Allonnes! It was hopeless to contemplate their cooperation at that distance. They had been gone eleven hours—ordered off not long after his own departure yesterday. And Saint-Etienne had seemed so certain of remaining! Still a little stunned, Aymar watched Hirondelle trying to eat the honeysuckle on the trellis, and thought of the words used in this place only yesterday about the cats and the mouse. Who was going to be the mouse now?

He pulled himself together. Though there could be no triumphant coup for him, there need be no disaster. Having allowed plenty of time for Saint-Etienne's infantry to get to Pont-aux-Rochers before Colonel Richard could possibly reach it, he naturally had ample time to ride beyond it himself.

"Get me a glass of wine and a crust," he said hurriedly as the host emerged half dressed, "and tell me, have you that English horse of yours? I want him saddled at once, then—no, I'll do it myself while you fetch me the wine. I shall do better to have a fresh horse, for I must ride like the devil now to the cross-roads on the other side of Pont-aux-Rochers."

"Pont-aux-Rochers?" said the innkeeper. "Then you will be better advised, Monsieur le Vicomte, to make a detour by Plélan and cross at the ford, for the Blues' patrols may very well be out in strength on the other road. I am not sure of it, but there were rumours last night."
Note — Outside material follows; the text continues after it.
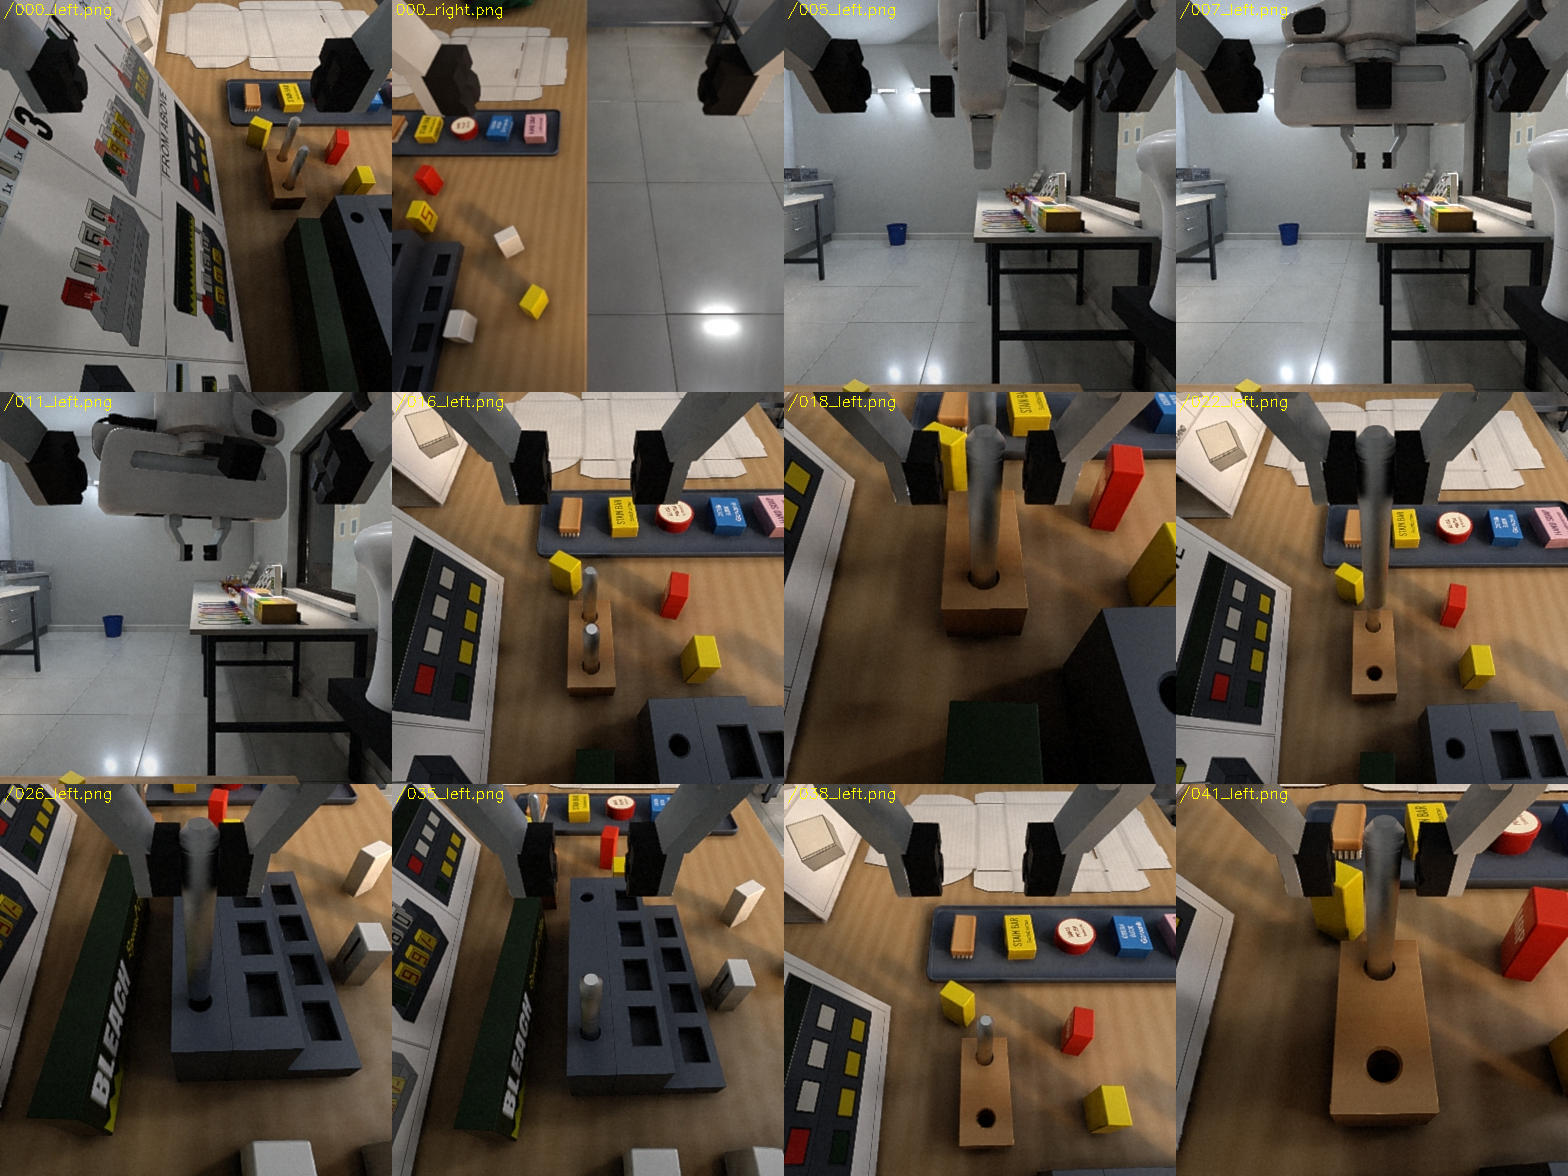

Aymar remembered the shot in the night. He could not afford to meet any patrols. "I will go round by Plélan then—but even so I can do it," he added to himself. "Quick, the stable key!"

Yes, he could easily do it, even by the longer route. He kept assuring himself of that over and over again, as the English horse carried him down the way by the ravine at a pace little short of dangerous.

Who could have foreseen this horrible trick of Fate? Or had he been incredibly rash in staking so much on Saint-Etienne's continued presence at Keraven? Surely not, since Saint-Etienne had his orders to remain there for three days, and on that assumption they had all but completed their joint plan against the Imperialists. And, good God, even had he known that there was a possibility of the regiment's being ordered off, could he have done otherwise? Could he have left Avoye to perish, even if this scheme were hazardous?

But it was not of Avoye now that he was thinking as he galloped on under the imminent sunrise. Despite the knowledge that, with a horse like this beneath him, he could get across the river and intercept de Fresne well before the latter reached Pont-aux-Rochers, his mind was obsessed with horrible little vignettes of what would happen if by any ultimate chance he failed to do it. He tried to shut them from his mental vision, encouraging his horse, but husbanding him as a good rider can, for almost everything depended on his staying power—himself unconscious of fatigue, though he had been in the saddle, without much intermission, since ten o'clock yesterday morning.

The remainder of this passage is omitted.